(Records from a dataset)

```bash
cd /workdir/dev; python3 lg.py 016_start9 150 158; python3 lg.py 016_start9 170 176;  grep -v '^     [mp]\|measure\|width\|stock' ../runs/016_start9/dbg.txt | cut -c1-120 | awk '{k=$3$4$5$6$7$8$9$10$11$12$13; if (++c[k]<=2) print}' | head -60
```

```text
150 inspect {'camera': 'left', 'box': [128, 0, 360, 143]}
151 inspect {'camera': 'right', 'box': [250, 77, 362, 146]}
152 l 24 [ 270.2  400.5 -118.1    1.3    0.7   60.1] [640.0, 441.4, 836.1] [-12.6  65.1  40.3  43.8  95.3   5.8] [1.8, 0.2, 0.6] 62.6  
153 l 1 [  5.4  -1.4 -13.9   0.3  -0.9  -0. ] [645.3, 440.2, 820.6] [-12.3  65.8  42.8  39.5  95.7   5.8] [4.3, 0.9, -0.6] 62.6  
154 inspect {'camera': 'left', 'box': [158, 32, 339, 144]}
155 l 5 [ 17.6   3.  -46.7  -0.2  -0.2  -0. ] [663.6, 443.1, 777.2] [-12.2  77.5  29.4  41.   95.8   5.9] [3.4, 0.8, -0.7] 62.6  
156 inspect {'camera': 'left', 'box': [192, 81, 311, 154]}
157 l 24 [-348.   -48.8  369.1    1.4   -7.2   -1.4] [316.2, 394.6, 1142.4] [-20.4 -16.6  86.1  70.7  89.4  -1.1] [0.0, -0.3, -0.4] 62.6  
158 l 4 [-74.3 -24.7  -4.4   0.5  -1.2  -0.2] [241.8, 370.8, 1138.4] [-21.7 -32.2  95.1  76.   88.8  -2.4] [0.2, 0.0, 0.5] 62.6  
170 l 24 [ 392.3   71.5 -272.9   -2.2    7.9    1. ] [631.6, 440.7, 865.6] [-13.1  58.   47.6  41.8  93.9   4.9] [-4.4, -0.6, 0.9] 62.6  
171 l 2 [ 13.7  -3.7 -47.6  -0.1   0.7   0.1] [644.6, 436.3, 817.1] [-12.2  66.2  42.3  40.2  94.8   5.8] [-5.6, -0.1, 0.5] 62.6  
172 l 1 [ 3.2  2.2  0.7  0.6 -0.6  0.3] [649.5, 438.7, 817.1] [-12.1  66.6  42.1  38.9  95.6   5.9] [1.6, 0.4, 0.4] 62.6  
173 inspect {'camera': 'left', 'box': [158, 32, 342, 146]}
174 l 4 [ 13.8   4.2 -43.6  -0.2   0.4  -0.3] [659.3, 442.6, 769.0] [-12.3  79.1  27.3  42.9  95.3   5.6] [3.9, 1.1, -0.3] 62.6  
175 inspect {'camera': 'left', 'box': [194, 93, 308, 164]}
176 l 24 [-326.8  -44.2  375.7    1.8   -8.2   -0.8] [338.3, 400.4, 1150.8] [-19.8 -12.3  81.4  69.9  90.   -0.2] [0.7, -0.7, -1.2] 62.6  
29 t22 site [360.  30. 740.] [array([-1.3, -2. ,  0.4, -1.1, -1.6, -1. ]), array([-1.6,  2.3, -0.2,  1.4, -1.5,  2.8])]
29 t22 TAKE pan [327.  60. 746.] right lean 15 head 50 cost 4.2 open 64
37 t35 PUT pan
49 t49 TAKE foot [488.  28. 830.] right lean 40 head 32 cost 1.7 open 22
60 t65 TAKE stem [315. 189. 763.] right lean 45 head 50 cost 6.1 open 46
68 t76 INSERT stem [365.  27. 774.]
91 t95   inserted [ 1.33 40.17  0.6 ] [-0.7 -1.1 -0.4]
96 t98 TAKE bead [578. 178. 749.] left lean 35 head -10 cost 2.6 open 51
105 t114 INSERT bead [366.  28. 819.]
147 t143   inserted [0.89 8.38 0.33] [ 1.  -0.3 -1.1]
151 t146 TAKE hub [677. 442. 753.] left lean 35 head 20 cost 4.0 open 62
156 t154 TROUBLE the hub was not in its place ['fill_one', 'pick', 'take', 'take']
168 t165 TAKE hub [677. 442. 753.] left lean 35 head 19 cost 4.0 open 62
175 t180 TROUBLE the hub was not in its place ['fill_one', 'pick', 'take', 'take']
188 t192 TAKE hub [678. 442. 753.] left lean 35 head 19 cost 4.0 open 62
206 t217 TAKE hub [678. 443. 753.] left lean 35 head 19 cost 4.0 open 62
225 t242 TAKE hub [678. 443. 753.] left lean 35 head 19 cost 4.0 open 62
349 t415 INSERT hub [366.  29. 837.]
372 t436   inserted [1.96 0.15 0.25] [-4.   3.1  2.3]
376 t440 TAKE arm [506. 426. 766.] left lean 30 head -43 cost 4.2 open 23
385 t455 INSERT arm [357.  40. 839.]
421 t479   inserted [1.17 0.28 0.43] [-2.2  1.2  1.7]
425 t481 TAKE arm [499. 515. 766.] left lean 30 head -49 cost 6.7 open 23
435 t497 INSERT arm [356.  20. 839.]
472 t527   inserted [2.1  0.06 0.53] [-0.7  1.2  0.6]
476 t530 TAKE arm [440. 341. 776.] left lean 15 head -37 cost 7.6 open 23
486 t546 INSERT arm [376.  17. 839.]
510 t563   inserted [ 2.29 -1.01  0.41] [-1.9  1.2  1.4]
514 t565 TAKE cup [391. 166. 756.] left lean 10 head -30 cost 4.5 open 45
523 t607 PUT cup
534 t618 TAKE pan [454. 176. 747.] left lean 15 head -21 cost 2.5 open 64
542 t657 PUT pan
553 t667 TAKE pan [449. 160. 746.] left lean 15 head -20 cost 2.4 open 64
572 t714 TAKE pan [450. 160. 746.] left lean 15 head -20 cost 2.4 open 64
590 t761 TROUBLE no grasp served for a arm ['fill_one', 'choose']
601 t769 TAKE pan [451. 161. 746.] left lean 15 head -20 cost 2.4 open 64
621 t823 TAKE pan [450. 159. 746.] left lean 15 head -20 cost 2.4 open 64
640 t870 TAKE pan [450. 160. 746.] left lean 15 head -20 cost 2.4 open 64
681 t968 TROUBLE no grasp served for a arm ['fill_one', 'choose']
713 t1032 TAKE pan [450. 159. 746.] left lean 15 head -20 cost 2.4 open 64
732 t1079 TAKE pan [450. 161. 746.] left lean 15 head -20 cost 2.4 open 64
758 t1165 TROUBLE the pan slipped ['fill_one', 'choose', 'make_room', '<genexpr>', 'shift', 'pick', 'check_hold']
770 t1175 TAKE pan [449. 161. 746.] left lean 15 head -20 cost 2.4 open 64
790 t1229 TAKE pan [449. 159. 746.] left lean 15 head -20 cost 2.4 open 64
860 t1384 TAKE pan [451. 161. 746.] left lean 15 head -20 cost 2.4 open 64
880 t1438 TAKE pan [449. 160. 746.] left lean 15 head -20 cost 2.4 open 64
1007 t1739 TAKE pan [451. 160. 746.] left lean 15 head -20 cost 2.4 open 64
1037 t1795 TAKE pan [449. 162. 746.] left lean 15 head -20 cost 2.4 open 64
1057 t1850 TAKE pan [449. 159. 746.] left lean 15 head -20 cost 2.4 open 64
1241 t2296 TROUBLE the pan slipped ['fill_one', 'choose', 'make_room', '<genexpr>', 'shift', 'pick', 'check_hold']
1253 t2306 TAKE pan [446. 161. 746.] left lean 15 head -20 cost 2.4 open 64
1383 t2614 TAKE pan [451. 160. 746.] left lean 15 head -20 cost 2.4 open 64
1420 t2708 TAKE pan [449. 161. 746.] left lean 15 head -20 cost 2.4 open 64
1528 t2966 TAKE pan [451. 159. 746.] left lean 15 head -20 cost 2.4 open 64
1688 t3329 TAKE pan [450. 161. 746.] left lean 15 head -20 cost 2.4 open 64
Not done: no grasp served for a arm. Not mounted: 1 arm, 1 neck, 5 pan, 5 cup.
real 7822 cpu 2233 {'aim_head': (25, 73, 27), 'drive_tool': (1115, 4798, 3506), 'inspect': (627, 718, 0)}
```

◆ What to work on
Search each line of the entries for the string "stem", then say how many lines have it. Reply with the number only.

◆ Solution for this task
2